Proof of Runge's theorem

$f+g\in B(E)$:

You have proved that if $f_n\Rightarrow f$ and $g_n\Rightarrow g$ on $K$ then $f_n+g_n\Rightarrow f+g$ on $K$. And it will be better if you state that the pole of $f_n+g_n$ lies in poles of $f_n$ and $g_n$.

There is no need to prove that $f+g$ has a pole in $E$ since $f+g$ is defined on $K$.

$\partial G\subset \partial V$:

Lemma 1. Suppose $X$ is a topological space and $A$ is a component of $X$, then $A$ is closed in $X$.

Lemma 2. Suppose $X$ is an open subset of $\mathbb{C}$ and $A$ is a component of $X$, then $A$ open.

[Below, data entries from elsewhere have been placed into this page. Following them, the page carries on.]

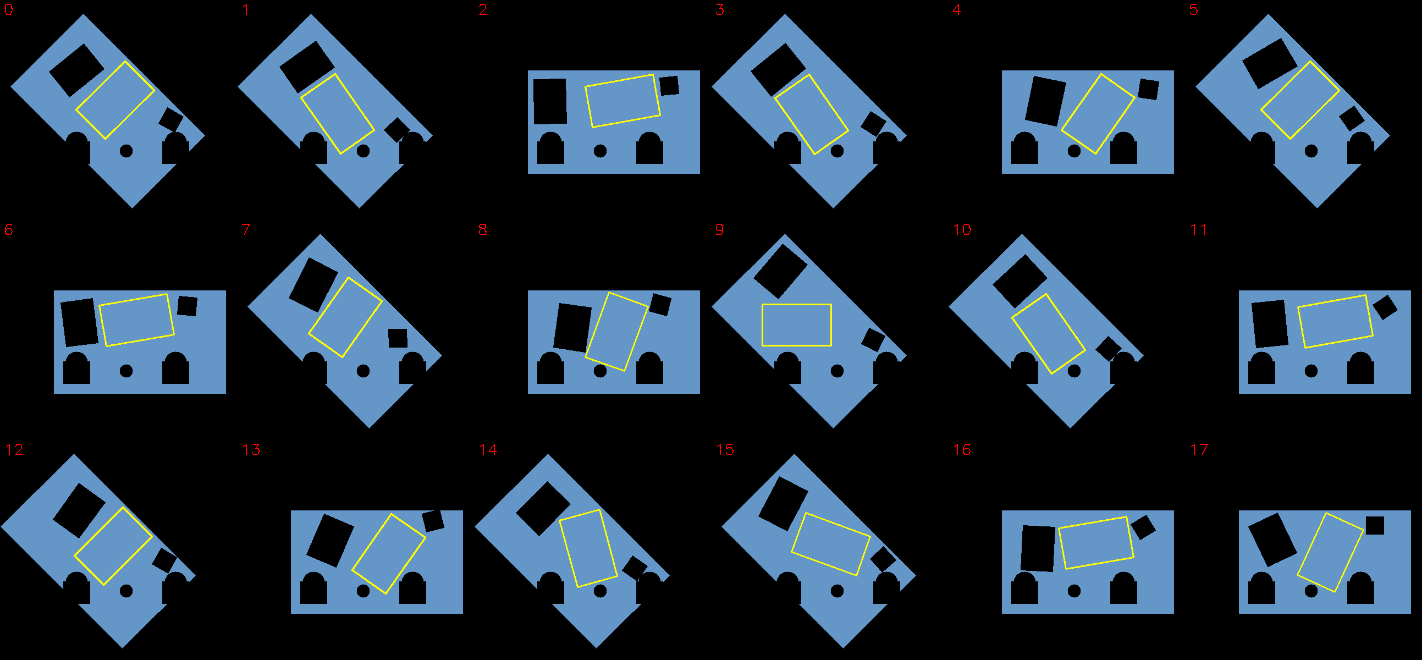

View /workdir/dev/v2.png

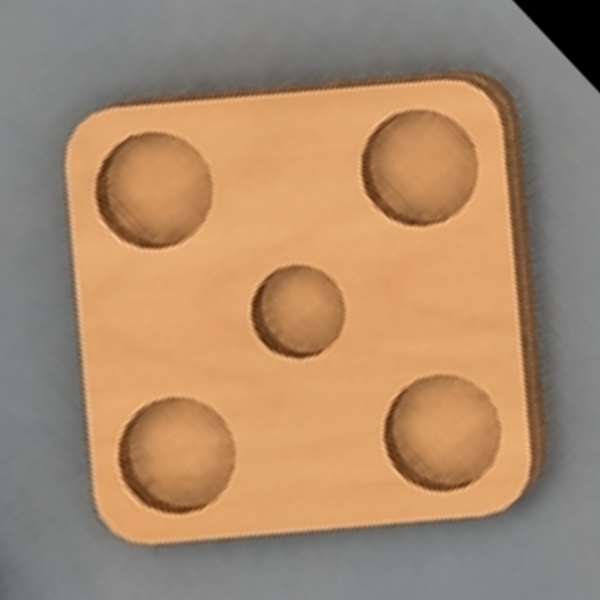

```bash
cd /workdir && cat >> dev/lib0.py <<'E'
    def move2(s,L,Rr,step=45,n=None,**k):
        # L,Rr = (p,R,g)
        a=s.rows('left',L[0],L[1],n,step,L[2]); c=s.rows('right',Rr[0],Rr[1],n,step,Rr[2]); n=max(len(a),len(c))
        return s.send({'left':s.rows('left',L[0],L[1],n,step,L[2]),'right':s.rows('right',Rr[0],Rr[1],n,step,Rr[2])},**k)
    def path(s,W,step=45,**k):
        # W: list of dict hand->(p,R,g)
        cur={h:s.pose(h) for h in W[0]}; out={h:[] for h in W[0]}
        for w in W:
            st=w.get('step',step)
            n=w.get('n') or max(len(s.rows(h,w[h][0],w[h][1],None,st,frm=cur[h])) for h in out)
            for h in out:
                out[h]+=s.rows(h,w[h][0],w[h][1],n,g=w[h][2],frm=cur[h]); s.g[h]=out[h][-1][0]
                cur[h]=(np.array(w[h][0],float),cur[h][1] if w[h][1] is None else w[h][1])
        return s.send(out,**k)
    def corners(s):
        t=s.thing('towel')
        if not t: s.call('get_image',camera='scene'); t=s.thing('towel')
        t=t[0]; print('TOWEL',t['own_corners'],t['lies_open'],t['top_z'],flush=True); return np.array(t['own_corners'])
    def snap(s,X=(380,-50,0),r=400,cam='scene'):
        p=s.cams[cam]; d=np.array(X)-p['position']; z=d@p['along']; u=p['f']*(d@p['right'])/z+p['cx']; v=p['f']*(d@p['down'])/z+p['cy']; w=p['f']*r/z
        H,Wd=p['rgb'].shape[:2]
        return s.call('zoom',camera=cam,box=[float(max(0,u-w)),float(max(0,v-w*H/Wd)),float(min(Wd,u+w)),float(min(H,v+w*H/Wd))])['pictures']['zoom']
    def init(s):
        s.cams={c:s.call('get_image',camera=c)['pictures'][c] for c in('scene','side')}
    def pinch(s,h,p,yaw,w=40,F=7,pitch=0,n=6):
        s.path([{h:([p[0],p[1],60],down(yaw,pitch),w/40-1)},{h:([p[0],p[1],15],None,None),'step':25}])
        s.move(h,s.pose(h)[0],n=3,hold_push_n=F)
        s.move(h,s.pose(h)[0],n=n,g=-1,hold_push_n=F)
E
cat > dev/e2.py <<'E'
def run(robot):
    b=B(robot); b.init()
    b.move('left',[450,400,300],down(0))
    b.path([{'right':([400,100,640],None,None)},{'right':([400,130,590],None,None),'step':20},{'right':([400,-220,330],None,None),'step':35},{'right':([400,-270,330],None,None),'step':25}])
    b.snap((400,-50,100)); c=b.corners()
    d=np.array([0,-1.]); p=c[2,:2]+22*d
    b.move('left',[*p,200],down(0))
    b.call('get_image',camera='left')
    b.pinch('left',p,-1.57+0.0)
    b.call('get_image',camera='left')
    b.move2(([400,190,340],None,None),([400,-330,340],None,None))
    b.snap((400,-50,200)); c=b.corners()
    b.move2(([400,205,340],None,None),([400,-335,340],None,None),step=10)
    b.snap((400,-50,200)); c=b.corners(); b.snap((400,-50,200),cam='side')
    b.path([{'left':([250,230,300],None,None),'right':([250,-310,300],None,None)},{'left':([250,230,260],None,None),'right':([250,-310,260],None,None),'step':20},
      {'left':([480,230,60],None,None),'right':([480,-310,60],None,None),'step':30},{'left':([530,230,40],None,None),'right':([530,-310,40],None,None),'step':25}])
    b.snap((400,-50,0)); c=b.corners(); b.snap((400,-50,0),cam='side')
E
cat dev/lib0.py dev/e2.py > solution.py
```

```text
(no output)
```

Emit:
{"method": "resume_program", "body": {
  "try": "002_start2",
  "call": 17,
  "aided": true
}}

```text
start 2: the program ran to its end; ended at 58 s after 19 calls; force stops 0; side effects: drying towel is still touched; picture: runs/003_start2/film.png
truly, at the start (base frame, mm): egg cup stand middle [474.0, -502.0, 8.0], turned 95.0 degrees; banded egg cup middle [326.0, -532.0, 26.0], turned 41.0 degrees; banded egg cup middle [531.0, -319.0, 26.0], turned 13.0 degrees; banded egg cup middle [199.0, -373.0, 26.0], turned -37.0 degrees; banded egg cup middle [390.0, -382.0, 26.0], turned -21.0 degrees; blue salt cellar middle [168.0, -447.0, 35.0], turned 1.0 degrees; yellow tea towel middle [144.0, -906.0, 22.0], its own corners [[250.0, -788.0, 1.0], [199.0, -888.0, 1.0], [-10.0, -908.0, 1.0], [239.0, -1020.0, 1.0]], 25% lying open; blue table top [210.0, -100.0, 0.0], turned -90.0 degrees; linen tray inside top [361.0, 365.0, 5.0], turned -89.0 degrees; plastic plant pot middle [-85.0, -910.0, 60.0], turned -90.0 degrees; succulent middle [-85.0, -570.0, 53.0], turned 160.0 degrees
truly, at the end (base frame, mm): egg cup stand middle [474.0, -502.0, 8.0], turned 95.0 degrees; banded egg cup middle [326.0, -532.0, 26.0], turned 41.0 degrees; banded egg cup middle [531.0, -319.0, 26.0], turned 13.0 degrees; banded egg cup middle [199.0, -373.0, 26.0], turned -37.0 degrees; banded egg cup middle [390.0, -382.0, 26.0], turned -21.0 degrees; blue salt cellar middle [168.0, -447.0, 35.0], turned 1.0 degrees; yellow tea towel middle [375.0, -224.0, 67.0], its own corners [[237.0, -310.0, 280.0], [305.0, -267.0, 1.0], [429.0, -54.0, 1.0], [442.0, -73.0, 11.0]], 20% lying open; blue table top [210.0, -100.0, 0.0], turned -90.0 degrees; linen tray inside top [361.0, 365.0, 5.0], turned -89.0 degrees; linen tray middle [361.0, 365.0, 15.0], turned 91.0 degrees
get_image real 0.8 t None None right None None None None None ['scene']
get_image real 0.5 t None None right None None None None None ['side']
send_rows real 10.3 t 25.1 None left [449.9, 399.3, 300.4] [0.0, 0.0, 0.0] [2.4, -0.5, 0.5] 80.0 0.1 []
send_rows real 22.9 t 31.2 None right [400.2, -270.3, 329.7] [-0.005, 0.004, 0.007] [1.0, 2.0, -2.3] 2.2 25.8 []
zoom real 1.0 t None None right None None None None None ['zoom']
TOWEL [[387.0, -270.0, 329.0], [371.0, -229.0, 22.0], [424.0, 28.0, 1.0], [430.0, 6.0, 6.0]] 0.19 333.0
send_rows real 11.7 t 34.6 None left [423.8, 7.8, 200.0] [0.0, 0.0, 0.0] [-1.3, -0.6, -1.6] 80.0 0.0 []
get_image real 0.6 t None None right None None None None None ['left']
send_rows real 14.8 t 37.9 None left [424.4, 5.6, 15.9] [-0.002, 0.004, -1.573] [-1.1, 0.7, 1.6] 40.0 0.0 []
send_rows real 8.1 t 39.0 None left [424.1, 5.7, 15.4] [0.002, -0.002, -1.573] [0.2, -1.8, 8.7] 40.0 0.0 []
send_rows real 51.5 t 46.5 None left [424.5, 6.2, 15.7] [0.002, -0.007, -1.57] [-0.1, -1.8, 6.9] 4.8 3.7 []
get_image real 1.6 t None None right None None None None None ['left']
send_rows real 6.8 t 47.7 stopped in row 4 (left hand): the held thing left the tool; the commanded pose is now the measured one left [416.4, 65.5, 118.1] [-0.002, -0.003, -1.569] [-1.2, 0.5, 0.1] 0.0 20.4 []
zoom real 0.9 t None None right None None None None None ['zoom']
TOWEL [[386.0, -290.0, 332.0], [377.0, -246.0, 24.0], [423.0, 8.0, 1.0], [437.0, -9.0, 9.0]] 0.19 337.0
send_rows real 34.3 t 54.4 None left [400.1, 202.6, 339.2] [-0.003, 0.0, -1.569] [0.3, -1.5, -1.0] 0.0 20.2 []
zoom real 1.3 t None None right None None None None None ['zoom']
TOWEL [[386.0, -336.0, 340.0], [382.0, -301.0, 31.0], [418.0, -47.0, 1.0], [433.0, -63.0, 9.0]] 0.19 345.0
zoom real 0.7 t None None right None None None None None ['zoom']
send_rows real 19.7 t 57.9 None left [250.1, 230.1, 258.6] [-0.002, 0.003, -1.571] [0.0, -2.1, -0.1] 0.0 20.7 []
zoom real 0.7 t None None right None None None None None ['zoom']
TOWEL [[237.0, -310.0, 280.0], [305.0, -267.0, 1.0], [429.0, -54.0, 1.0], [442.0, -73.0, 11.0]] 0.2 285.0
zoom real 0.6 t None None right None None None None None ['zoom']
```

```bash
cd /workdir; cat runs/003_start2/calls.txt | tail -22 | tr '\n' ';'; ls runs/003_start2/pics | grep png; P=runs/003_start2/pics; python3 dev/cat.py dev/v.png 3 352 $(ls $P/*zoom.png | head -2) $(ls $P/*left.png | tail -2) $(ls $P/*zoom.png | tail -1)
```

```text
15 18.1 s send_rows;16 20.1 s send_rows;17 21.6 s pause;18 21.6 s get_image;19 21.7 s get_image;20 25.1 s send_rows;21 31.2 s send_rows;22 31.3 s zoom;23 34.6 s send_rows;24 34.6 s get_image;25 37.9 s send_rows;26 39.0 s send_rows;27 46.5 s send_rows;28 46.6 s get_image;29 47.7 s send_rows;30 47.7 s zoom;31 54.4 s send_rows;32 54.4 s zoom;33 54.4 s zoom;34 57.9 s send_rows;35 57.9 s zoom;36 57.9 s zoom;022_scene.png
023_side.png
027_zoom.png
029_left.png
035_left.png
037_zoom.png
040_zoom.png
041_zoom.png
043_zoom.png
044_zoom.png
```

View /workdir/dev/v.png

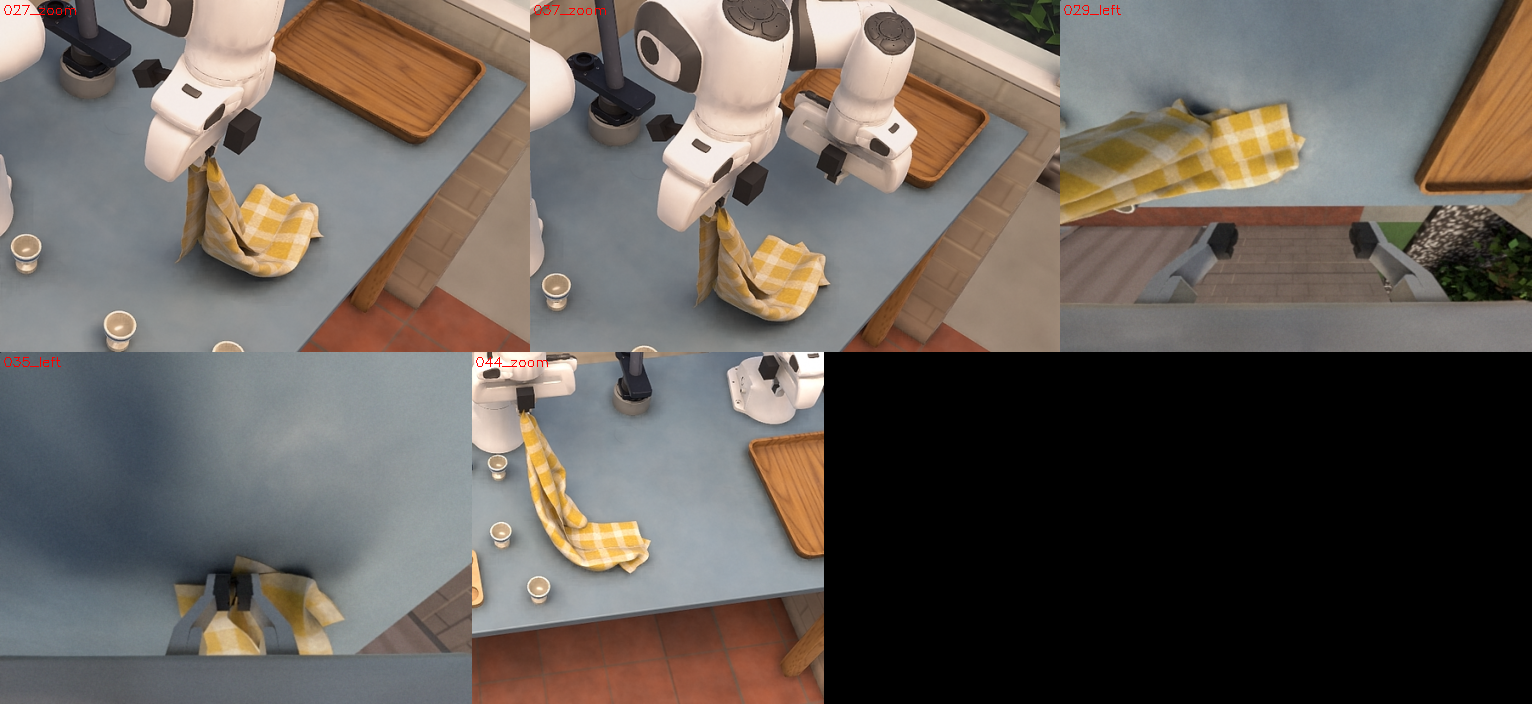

Back to your question, $G$ is open by lemma 2. Let $E=V\backslash G$, then $E$ is open in $V$ by lemma 1 and thus $E$ is open in $\mathbb{C}$.

\begin{align*} \partial V & =\overline{V^c}\cap \overline{V}\\ & =\overline{(G\cup E)^c}\cap \overline{G\cup E}\\ & =(G^c\cap E^c)\cap (\overline{G}\cup\overline{E})\\ & =(G^c\cap E^c\cap \overline{G} )\cup (G^c\cap E^c\cap \overline{E})\\ & =(G^c\cap \overline{G})\cup (E^c\cap \overline{E})\\ & =\partial G\cup \partial E. \end{align*} The penultimate equation is because $\overline{G}\subset E^c$ and $\overline{E}\subset G^c$.

So the following conclusion is obatained:

Conclusion. Suppose $X$ is an open subset of $\mathbb{C}$ and $A$ is a component of $X$, then $\partial X=\partial A\cup\partial (X\backslash A)$.